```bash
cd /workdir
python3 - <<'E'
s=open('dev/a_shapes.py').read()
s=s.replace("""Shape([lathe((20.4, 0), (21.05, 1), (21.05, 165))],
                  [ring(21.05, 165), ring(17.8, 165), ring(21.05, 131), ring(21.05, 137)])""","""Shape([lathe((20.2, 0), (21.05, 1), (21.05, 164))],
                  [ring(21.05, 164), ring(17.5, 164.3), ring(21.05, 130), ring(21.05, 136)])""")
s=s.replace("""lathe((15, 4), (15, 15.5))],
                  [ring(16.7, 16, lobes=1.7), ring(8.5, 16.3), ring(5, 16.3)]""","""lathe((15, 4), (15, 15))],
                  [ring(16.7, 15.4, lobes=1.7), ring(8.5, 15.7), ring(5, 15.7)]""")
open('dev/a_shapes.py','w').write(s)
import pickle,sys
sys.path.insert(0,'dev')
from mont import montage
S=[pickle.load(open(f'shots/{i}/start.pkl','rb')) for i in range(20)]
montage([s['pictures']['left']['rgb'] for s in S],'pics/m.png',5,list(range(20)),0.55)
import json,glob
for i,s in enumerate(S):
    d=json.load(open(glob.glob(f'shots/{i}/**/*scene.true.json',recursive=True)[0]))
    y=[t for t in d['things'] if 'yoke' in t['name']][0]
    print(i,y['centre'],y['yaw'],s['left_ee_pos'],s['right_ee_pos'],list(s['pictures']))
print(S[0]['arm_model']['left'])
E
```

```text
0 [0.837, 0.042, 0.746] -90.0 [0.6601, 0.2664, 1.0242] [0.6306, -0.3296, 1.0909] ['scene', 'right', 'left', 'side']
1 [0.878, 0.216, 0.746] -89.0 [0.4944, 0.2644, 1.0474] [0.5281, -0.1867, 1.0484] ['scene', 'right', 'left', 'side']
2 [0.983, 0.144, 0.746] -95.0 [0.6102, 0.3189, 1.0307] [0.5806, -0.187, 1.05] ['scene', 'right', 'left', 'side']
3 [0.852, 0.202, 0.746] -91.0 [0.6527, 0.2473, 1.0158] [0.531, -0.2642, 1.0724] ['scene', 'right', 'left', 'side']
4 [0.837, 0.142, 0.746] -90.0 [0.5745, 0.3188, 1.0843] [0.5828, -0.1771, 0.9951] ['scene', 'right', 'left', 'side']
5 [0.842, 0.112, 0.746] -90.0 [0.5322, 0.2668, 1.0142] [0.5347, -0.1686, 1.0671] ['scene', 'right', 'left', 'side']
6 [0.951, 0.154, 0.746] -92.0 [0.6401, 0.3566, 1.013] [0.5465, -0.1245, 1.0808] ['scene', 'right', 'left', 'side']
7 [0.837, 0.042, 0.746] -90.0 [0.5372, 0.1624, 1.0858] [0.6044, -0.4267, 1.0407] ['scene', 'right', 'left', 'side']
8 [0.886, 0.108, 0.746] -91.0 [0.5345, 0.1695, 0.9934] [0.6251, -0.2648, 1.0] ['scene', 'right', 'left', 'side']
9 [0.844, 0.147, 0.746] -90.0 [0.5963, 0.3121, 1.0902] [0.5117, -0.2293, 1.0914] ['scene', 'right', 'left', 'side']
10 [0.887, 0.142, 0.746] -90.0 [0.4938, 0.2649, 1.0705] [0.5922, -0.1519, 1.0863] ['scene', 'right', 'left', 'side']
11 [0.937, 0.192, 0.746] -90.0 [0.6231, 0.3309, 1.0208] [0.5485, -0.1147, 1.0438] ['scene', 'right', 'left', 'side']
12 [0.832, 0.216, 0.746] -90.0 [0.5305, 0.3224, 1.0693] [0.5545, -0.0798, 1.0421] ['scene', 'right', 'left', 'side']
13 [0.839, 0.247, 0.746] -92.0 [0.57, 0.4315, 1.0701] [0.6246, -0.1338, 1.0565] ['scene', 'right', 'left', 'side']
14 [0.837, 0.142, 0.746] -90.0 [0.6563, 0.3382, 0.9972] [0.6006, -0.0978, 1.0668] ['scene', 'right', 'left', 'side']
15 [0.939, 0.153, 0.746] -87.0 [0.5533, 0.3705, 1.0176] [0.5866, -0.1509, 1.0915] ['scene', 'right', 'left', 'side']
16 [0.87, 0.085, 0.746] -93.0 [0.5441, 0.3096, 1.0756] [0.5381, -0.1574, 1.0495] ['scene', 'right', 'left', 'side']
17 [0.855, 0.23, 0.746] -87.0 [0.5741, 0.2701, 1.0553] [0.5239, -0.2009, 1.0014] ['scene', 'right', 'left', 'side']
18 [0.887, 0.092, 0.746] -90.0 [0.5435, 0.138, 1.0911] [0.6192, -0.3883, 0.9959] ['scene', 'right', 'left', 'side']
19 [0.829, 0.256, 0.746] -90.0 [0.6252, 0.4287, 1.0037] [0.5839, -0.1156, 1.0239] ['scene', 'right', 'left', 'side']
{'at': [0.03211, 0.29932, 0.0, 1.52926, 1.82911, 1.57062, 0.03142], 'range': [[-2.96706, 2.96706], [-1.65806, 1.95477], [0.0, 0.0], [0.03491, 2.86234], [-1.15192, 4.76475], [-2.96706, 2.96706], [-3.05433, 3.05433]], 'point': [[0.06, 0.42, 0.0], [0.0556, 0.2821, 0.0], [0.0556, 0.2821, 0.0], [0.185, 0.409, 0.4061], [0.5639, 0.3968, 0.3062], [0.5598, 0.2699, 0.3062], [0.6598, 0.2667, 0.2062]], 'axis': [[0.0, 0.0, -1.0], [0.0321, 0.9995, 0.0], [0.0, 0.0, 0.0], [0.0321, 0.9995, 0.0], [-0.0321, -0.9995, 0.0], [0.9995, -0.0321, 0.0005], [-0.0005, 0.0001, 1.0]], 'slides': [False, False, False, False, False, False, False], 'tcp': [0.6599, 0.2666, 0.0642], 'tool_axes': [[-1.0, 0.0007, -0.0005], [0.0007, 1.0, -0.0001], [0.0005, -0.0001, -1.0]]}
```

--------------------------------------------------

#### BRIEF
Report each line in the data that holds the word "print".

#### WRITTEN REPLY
    print(i,y['centre'],y['yaw'],s['left_ee_pos'],s['right_ee_pos'],list(s['pictures']))
print(S[0]['arm_model']['left'])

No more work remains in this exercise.